Así como lo bello, tal como lo presenta Baudelaire en El pintor de la vida moderna, conjuga siempre lo eterno e invariable con lo relativo y circunstancial, así también en el ensayose reconocerá la presencia de aquello que Adorno llamará su carácter mestizo, alojado en el intervalo que existe entre la producción científica y la creación artística.
El ensayo no obedece la regla del juego de la ciencia y la teoría organizadas, según la cual, como dice la proposición de Spinoza, el orden de las cosas es el mismo que el de las ideas. Puesto que el orden sin fisuras de los conceptos no coincide con el de lo que es, no apunta a una estructura cerrada, deductiva o inductiva. Se revuelve sobre todo contra la doctrina, arraigada desde Platón, de que lo cambiante, lo efímero, es indigno de la filosofía (Adorno, 2003, p 19).
Sin embargo, aun cuando la fuerza de la operación ensayística esté determinada por la crítica al pensamiento devenido sistema y a la teoría cristalizada Adorno previene, criticando a Lukács, que no por ello habrá de apresurarse en atribuírsele una forma artística ya que su aspiración es a la verdad y su medio es el concepto (Adorno, 2003).
Ni ciencia ni arte, radical en su no radicalidad, considerado con lo que no tiene identidad, gustoso de lo paradojal, el ensayo “no quiere buscar lo eterno en lo pasajero y destilarlo de esto sino eternizar lo pasajero” (Adorno, 2003, p 20).
Evita toda reducción a un principio rector y acentúa lo parcial y lo fragmentario en detrimento de lo total y lo definitivo. Otorga dignidad ontológica a lo mínimo y a lo fugaz y habilita la singularidad y lo extraño.
Como el arte, crea imágenes y como la ciencia, produce conceptos.
Más dialéctico que la dialéctica cuando se presenta a sí misma, reúne en sí mismo, y de ahí su mestizaje, el procedimiento poético de las intelecciones con el espíritu crítico de las imágenes.
Ahora bien, ¿es posible afirmar la criticidad de las imágenes? ¿No se acostumbra a situar su carácter engañoso y falsario?
En nuestros días, la barbarie y la violencia se ofrecen a su puesta en imagen de acuerdo a dos modalidades, en apariencia contradictorias, como son la nada o la demasía, el defecto y el exceso, la censura y destrucción por una parte y la proliferación.

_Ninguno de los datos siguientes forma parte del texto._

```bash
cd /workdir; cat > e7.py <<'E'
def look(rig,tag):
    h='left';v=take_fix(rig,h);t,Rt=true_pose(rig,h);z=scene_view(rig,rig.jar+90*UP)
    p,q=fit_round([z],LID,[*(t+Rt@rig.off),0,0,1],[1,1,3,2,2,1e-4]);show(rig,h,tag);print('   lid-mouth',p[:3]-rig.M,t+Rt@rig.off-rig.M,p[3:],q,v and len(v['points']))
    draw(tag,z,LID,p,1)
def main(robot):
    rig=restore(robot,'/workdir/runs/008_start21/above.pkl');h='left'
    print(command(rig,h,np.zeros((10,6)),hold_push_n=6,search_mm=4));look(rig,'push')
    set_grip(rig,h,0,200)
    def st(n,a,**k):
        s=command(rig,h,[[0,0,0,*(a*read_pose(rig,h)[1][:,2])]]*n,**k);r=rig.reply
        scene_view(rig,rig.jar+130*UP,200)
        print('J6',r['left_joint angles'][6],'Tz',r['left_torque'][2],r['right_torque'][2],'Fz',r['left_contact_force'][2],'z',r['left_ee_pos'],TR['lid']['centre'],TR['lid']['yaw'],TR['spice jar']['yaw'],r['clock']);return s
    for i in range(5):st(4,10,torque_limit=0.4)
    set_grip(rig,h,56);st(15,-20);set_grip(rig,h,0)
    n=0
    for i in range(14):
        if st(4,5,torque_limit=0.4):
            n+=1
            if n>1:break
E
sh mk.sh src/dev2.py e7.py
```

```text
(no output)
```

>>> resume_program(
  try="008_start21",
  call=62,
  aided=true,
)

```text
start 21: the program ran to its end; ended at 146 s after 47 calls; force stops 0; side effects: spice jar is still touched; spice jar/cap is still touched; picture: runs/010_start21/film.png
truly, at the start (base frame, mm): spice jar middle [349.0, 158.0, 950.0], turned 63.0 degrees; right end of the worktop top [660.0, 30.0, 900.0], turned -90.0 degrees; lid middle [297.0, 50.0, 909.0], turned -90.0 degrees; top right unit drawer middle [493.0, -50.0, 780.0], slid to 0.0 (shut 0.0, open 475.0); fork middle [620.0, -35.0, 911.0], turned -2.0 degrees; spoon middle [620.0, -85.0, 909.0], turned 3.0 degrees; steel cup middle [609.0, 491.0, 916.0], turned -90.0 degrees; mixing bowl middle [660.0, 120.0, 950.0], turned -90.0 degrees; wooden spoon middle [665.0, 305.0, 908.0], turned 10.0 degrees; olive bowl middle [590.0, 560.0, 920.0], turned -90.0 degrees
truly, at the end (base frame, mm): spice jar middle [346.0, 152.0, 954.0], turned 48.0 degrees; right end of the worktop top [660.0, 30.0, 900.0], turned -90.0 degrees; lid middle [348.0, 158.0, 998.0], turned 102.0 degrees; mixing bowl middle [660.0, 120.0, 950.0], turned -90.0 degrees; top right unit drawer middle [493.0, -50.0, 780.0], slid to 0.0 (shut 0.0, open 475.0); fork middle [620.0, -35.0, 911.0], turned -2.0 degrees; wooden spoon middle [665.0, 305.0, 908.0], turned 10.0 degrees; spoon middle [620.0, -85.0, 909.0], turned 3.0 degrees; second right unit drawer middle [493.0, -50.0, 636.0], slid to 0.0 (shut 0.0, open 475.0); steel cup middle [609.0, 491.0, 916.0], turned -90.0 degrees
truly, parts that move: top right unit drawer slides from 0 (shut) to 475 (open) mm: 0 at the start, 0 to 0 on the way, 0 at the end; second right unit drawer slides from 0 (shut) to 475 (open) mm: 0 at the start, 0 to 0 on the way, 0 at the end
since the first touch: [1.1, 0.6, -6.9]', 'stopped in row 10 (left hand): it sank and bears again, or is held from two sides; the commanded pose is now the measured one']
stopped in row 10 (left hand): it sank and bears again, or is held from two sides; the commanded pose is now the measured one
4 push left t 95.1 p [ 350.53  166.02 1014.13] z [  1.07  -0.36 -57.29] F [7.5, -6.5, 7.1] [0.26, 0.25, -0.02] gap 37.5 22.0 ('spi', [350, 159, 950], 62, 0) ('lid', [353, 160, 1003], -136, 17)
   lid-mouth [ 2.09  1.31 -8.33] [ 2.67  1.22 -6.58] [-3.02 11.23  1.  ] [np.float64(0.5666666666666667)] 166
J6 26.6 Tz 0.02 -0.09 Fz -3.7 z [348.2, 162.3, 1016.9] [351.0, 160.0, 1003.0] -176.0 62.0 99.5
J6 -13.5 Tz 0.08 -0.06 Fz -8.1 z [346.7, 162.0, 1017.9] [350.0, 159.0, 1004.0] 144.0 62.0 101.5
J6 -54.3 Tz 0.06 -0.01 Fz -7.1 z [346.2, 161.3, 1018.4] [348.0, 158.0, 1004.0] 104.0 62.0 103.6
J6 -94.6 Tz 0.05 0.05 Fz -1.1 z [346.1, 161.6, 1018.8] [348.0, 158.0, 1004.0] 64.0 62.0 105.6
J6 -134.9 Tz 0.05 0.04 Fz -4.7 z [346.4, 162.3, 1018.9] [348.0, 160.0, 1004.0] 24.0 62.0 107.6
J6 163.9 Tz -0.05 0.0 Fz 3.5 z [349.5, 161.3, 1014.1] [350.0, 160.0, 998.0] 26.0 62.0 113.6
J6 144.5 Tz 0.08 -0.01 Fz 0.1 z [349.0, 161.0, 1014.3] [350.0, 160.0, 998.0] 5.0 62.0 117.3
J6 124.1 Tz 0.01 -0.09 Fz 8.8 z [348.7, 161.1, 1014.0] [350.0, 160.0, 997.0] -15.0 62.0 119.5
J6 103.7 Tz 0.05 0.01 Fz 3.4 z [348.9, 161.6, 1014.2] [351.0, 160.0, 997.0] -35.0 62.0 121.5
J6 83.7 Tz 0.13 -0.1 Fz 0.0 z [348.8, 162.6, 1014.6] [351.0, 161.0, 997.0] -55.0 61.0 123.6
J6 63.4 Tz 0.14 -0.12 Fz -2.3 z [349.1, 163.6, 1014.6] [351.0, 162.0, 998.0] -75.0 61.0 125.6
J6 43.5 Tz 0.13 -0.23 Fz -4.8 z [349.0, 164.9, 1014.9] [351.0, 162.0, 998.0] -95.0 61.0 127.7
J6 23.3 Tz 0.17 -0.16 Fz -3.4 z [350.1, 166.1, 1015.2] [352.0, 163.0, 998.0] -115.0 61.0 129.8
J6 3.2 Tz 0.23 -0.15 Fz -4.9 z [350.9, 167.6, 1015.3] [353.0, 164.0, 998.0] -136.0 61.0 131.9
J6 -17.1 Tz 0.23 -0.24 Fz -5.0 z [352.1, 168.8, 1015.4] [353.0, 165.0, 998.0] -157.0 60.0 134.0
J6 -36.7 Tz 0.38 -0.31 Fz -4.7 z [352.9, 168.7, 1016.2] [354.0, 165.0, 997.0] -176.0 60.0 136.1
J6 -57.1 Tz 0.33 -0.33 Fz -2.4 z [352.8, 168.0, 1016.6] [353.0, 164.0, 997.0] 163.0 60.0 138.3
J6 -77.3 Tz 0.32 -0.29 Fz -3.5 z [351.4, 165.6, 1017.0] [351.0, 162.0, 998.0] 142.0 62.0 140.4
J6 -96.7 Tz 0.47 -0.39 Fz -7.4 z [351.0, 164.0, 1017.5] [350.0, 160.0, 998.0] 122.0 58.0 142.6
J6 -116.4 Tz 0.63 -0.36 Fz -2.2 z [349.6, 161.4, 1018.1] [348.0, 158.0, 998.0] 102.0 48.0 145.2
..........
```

Largo debate filosófico, que se remonta al desacuerdo entre Aristóteles y Platón acerca de las potencias y los peligros de la imagen (Eikon) y de la memoria, y de las diferencias y las similitudes entre la imaginación y el recuerdo. Como la memoria, las imágenes mienten y generan ilusiones, son manipulables y engañan.
En la contemporánea abundancia de imágenes, producidas como objetos del consumo de masas, siempre bien dispuestas al culto mediático y a la espectacularización, se requiere un gran esfuerzo para no sucumbir a la ilusión referencial y a la tentación fetichista. La industrialización de las imágenes arrastra a la creencia a quiénes las contemplan y exige, por lo tanto, una mirada dispuesta a confrontar el escepticismo radical que afirma que toda verdad se funda en una carencia y que toda imagen es una desmentida de esa carencia, por lo tanto, que toda imagen es fetichista.
Frente a esta imagen-fetiche que cubre la ausencia, opondremos la imagen-jirón. O la imagen onírica. Imagen que no es ilusión pura ni toda la verdad, que es destello y no sustancia, a veces fetiche otras veces hecho, a veces defensa y otras veces creación, vehículo de belleza y lugar de lo insondable, de la consolación y de lo inconsolable.
No se trata de la imagen como un todo, con la capacidad de totalizar lo real, al punto de sustituirlo sino de la oportunidad, si se mira bien, de establecer un punto de contacto posible entre la imagen y lo real y distinguir lo que hace velo de lo hace síntoma, lo que inmoviliza a la imagen en su producción reglada (donde nadie ve nada) y lo que desborda la imagen hacia su excepcionalidad desgarradora.